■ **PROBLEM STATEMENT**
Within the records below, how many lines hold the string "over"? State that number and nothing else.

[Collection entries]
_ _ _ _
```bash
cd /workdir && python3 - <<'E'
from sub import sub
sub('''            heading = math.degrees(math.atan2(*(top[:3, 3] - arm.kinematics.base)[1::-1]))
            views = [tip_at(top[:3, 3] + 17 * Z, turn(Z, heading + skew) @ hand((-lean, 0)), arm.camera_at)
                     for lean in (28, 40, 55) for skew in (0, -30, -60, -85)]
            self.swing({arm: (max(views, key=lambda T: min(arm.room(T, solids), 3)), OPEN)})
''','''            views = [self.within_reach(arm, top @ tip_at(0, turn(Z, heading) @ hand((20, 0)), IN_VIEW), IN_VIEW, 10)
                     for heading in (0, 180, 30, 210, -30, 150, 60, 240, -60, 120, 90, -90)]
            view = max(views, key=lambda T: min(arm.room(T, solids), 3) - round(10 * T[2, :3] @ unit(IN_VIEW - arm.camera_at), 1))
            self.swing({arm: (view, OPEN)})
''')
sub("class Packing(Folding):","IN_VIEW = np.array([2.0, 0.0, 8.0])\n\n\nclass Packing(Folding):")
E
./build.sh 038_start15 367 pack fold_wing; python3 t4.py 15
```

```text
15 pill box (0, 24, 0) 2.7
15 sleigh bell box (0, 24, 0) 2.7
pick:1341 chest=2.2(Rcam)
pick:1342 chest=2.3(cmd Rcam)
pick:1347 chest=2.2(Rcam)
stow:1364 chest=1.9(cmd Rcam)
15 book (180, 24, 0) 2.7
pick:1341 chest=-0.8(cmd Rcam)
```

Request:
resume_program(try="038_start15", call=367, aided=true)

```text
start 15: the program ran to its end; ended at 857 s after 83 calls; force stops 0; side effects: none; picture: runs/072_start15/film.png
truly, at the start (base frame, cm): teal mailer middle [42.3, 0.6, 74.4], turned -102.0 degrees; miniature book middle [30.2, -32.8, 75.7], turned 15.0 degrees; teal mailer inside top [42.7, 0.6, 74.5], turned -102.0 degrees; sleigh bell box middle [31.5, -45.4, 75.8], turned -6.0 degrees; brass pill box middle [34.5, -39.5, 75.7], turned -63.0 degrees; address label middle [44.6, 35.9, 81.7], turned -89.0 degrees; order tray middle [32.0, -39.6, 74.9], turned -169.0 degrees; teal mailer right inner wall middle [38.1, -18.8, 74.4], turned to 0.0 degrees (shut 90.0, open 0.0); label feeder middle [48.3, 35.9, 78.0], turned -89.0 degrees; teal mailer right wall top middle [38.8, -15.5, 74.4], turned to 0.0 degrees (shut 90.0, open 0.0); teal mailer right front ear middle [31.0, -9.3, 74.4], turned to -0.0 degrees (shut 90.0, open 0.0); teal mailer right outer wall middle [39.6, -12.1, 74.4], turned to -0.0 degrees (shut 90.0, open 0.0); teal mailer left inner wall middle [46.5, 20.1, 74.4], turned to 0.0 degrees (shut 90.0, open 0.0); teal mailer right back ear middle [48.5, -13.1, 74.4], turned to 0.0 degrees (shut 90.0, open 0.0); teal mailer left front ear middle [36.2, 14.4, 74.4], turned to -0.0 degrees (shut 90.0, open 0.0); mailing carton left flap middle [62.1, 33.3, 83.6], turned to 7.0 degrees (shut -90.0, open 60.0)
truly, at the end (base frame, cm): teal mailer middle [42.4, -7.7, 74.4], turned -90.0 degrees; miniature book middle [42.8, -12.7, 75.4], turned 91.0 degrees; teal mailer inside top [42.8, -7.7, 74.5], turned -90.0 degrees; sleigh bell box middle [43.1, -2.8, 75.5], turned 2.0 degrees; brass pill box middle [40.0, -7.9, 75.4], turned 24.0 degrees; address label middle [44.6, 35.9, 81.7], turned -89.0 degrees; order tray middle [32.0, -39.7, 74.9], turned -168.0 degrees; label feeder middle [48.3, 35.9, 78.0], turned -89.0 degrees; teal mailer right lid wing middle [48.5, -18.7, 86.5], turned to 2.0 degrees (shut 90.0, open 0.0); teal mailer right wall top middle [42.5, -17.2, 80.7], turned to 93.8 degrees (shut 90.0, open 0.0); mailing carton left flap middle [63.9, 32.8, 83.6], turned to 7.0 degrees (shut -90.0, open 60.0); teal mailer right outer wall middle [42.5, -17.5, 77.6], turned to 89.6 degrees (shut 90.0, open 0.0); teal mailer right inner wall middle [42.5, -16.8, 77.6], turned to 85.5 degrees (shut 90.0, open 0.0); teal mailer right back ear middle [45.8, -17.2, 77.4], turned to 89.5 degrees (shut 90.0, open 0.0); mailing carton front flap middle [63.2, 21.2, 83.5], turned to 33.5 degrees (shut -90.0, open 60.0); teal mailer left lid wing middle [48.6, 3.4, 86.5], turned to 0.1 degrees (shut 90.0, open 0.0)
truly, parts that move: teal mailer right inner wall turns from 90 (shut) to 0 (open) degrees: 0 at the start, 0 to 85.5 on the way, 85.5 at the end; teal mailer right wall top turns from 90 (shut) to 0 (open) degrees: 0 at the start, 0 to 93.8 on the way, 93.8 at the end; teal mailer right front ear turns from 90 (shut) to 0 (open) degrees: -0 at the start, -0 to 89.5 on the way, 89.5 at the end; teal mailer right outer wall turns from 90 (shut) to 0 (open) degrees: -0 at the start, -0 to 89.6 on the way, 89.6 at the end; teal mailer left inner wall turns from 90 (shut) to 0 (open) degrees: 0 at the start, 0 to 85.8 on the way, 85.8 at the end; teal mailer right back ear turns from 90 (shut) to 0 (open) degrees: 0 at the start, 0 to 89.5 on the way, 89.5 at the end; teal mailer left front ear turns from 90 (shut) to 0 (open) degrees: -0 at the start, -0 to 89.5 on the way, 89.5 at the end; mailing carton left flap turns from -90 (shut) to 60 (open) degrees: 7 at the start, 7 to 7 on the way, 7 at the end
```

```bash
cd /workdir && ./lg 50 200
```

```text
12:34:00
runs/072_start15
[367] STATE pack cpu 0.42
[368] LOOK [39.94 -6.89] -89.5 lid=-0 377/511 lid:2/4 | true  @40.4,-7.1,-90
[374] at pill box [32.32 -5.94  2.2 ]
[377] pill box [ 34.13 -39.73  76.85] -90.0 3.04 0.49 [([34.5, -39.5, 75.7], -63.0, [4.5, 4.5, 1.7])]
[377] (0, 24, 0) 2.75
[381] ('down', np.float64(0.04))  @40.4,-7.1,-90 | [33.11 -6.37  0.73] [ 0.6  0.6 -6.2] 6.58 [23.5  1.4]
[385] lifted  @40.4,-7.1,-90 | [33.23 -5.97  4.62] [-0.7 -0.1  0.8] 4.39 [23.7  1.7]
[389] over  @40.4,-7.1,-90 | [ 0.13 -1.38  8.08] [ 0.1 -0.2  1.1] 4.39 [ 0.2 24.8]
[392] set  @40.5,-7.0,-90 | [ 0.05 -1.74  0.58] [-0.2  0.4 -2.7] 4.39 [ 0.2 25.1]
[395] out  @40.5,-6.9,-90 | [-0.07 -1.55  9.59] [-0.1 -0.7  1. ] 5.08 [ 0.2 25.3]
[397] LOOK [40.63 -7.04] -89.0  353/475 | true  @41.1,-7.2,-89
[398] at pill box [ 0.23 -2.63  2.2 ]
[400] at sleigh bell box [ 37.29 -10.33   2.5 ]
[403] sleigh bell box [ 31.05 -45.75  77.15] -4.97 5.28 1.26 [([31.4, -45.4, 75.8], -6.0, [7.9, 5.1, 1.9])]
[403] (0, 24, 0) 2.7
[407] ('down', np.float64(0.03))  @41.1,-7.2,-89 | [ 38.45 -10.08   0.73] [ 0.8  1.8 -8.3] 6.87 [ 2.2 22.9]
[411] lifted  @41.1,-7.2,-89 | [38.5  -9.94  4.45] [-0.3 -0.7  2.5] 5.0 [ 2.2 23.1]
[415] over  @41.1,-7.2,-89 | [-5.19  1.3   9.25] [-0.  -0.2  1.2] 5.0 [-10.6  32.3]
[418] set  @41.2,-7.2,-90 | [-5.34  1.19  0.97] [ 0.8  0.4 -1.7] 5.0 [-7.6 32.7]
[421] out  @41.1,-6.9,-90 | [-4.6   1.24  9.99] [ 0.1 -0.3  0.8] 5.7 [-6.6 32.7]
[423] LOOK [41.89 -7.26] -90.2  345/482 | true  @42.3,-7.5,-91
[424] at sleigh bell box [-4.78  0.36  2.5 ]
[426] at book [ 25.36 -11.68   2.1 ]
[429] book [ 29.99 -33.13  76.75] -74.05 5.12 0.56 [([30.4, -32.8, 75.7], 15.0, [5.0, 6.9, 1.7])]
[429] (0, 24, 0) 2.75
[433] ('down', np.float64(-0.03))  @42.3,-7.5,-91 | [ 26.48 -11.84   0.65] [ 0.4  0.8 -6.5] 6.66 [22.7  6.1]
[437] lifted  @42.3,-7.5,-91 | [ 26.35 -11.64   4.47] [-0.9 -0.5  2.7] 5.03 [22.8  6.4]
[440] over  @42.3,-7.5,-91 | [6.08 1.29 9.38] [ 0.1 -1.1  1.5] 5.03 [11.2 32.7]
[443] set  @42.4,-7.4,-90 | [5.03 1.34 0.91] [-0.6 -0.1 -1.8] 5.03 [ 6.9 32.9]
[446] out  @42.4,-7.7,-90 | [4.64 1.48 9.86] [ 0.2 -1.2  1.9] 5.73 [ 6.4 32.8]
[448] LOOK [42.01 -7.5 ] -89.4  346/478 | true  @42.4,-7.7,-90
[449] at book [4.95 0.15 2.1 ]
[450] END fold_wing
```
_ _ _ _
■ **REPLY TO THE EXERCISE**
3